## Flowchart: Problem-Solving Process with LLM
### Overview
The flowchart illustrates a structured approach to solving arithmetic word problems using a Large Language Model (LLM). It demonstrates how to abstract a problem into a known skill (e.g., addition), retrieve similar examples, and construct a Chain-of-Thought (CoT) prompt to guide the LLM's reasoning.
### Components/Axes
1. **Input Query**:
- Text: "2 toucans are sitting on a tree limb. 1 more toucan joins them. How many toucans in all?"
- Symbol: Question mark (?) icon.
2. **Inference Skill**:
- Label: "Inference Skill" with a lightbulb icon.
3. **Skill Abstraction**:
- Text: "Skill abstraction: addition" (highlighted in blue).
4. **Select Similar Skill**:
- Arrows branching to "Example Bank" and "LLM".
5. **Example Bank**:
- Icon: Bank building.
- Example Question: "Seven red apples and two green apples are in the basket. How many apples are in the basket?"
- Rationale: "We add 7 to 2 and get 9."
6. **CoT Prompt**:
- Symbol: Question mark (?) combined with example icon.

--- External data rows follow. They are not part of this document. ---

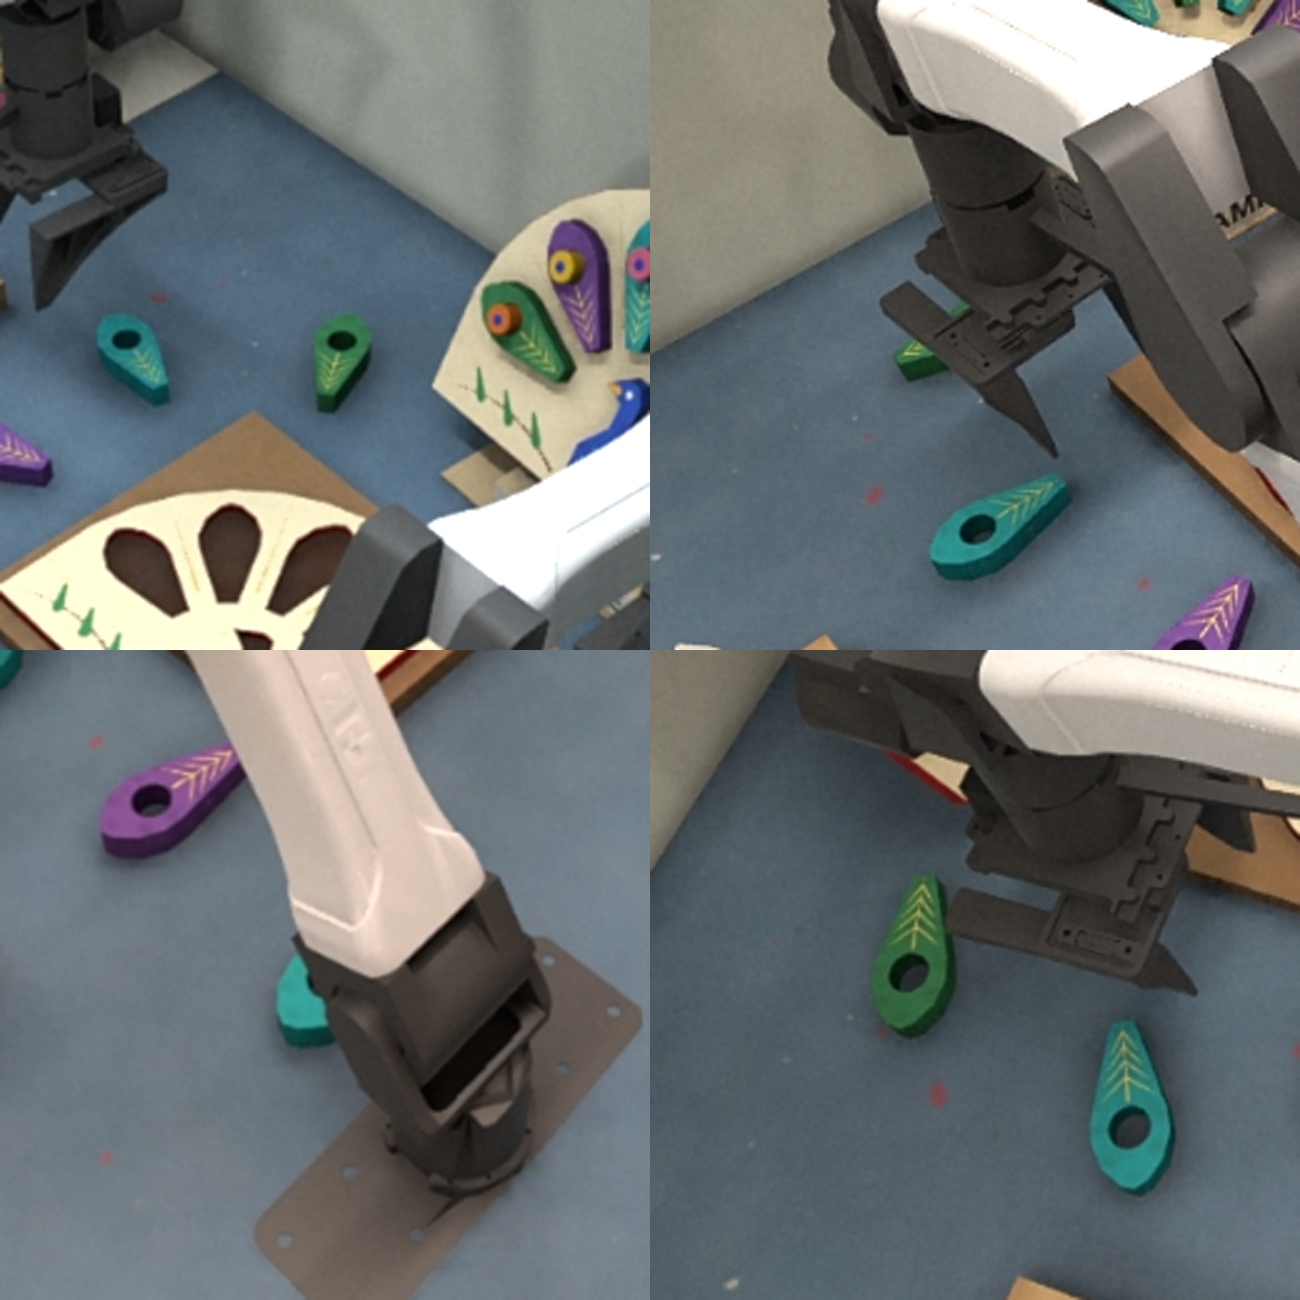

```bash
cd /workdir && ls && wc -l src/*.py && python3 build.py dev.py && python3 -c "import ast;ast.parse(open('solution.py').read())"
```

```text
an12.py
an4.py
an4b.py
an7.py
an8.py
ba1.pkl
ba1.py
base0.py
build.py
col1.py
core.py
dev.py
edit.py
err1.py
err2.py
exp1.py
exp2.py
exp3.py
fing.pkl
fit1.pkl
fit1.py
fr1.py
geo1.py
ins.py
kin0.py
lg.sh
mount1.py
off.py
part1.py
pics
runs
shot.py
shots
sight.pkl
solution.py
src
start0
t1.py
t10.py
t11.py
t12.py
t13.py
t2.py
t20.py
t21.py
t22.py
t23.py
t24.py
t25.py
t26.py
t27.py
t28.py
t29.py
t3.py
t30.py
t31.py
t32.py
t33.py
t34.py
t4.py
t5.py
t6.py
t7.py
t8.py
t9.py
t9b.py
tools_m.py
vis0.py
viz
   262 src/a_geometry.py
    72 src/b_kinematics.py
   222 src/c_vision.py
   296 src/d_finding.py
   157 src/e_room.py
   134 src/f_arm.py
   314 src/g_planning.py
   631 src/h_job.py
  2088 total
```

- Text: "Question: ... + ?" (partial view).
7. **LLM with Skill Matching**:
- Label: "LLM" inside a gear icon.
- Connection: Green arrow labeled "Skill Matching" links to the LLM.
### Detailed Analysis
- **Flow Direction**:
- The process starts with the Input Query, progresses through Inference Skill and Skill Abstraction, then branches to retrieve examples from the Example Bank or directly engage the LLM via CoT Prompt.
- **Text Embedded in Diagrams**:
- Example Bank question and rationale are explicitly transcribed.
- CoT Prompt combines example structure with the original question.
- **Skill Matching**:
- Green arrow indicates the LLM's role in aligning the problem with the abstracted skill (addition).
### Key Observations
- The flowchart emphasizes **skill abstraction** as a critical step to map word problems to mathematical operations.
- The Example Bank provides **structured examples** to guide the LLM's reasoning.
- The CoT Prompt merges example patterns with the target problem to scaffold the LLM's response.
### Interpretation
This diagram demonstrates a **prompt engineering strategy** for arithmetic problem-solving with LLMs. By abstracting problems into known skills (e.g., addition) and leveraging example-based prompting, the process reduces ambiguity and improves accuracy. The LLM acts as a "reasoning engine" that matches problems to skills and generates step-by-step solutions. The green checkmark on the rationale ("We add 2 to 1 and get 3") visually validates the correctness of the abstracted skill application.